Although on our Profit and loss sheet we are making a Profit of £19860, on our cash flow we still have £88,834 of cash in our business. This shows that there is a clear difference between profit and cash in the business. The difference between profit and cash is what keeps the business running, whilst profit how much money the business makes after all expenses have paid.

Ratios

The ROCE is 22%.This is still a reasonable amount of return, but this could be subject to change, currently the business has too much invested for the first year, with £89,860. which the cash made within the first year is more than enough to sustain the business, meaning we could potentially reduce the loan that’s part of the capital meaning the return would increase to 33% but the business would still have £58,834 cash at the end of the year.

Ratio

With the current ratio it should generally be around 2:1So with this been 35.9:1 the business has too many assets, primarily this been the cash the business has.To resolve this we could start taking drawings from the business or reduce the loan and capital invested.The Liquid ratio shows the businesses ability to cover its liabilities as our business has accumulated too much cash, this ratio is too high.Although this generally isn't a bad thing, the cash the business has accumulated Should generally be used to reinvest.

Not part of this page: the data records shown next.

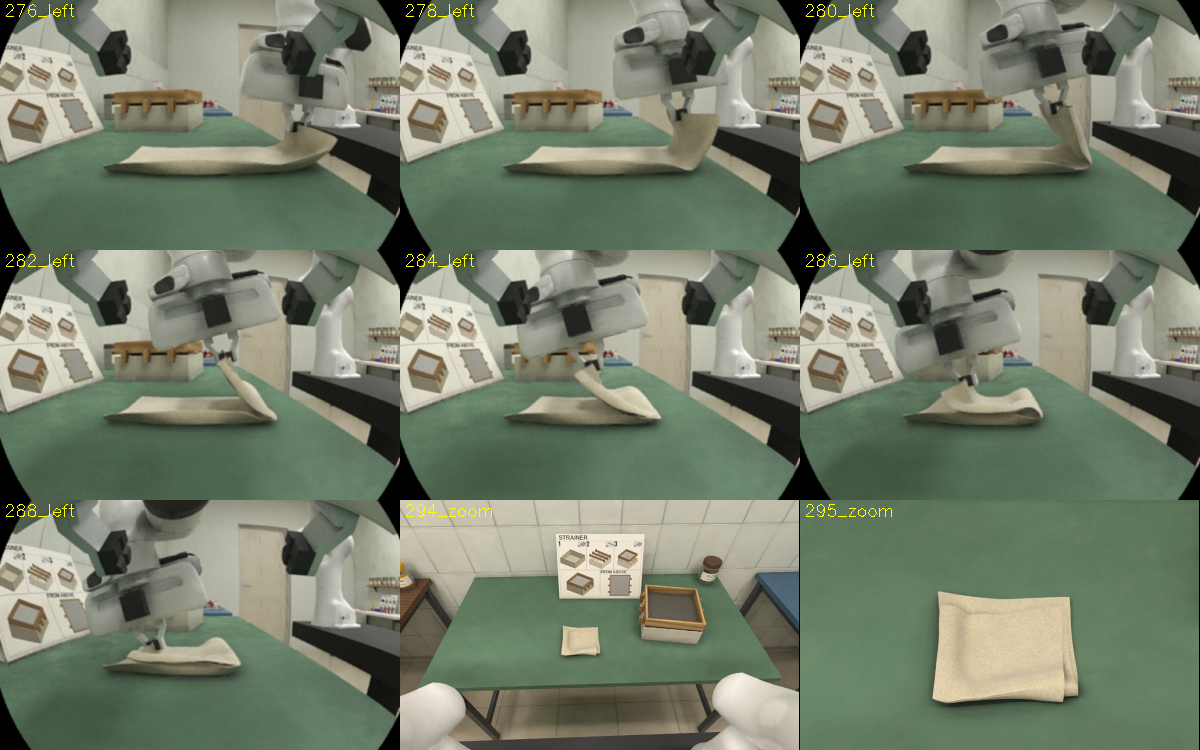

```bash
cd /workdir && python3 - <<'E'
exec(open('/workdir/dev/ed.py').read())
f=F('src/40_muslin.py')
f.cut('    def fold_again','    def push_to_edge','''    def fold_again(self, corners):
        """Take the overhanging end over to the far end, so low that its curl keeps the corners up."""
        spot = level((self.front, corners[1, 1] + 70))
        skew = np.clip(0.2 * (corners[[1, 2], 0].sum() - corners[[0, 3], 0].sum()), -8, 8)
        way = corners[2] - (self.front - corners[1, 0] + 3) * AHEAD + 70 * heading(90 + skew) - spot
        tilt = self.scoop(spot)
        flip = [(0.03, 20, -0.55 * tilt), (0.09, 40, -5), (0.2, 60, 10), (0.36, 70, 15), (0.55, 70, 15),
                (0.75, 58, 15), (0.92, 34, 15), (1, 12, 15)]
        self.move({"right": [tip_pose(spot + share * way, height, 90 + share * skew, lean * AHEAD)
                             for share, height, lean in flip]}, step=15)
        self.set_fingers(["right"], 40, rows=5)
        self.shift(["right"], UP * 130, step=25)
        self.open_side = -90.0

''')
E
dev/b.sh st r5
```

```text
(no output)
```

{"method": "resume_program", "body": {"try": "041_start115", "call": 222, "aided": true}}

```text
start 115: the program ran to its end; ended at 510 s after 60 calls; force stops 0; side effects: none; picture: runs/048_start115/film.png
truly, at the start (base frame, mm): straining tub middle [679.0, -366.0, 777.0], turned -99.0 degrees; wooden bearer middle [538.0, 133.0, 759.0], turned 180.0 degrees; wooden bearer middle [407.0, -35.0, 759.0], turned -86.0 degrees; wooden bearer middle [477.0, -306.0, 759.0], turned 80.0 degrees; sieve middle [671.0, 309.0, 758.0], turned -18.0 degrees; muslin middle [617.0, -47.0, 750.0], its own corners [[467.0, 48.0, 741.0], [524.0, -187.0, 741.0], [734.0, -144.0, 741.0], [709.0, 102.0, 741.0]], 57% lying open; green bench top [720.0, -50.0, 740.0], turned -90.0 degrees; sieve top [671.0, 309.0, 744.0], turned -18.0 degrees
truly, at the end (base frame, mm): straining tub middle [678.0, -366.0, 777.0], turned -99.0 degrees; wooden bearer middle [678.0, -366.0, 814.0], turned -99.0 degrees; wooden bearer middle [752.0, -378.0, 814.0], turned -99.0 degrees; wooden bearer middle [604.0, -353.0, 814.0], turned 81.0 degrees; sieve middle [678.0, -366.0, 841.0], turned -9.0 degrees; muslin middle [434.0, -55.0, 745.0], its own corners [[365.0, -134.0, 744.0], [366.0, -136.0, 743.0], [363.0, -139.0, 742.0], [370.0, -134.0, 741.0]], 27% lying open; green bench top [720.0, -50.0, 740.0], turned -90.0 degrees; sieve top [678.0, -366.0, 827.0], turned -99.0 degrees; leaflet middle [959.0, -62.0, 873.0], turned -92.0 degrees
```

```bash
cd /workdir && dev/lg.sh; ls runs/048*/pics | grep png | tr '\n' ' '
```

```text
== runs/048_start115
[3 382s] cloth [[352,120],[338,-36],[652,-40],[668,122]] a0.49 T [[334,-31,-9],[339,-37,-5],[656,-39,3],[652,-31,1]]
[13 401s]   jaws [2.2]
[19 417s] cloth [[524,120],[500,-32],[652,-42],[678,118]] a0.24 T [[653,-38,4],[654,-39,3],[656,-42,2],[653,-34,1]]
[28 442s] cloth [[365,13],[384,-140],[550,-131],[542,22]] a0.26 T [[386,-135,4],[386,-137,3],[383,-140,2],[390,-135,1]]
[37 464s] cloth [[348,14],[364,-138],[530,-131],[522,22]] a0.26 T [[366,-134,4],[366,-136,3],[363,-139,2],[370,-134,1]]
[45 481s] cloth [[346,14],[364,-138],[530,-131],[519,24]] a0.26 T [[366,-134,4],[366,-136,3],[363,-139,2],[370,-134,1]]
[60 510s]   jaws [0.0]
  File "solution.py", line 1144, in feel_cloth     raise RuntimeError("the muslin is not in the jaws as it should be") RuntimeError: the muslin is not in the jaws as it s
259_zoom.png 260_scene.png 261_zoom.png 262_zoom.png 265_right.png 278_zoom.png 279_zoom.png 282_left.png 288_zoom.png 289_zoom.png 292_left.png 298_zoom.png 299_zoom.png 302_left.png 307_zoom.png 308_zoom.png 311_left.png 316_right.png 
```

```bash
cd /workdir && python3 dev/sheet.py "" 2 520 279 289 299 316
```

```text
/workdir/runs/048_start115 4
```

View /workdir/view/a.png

As it’s a coffee shop and currently all our transaction take place with cash, we don’t have any debtors, so there shouldn’t be any debtors

Currently it takes us 35.1 days to pay off our suppliers. Although with our businesses having a lot of cash, we would be able to stick to the suppliers payment terms of 30 days rather than waiting the extra 5 days.

Currently our business is highly geared – 33% Meaning that 33% of our equity is debt, which isn't too bad but also not great, but could be better.From the large amount of cash within the business it is something that can be paid off rather fast.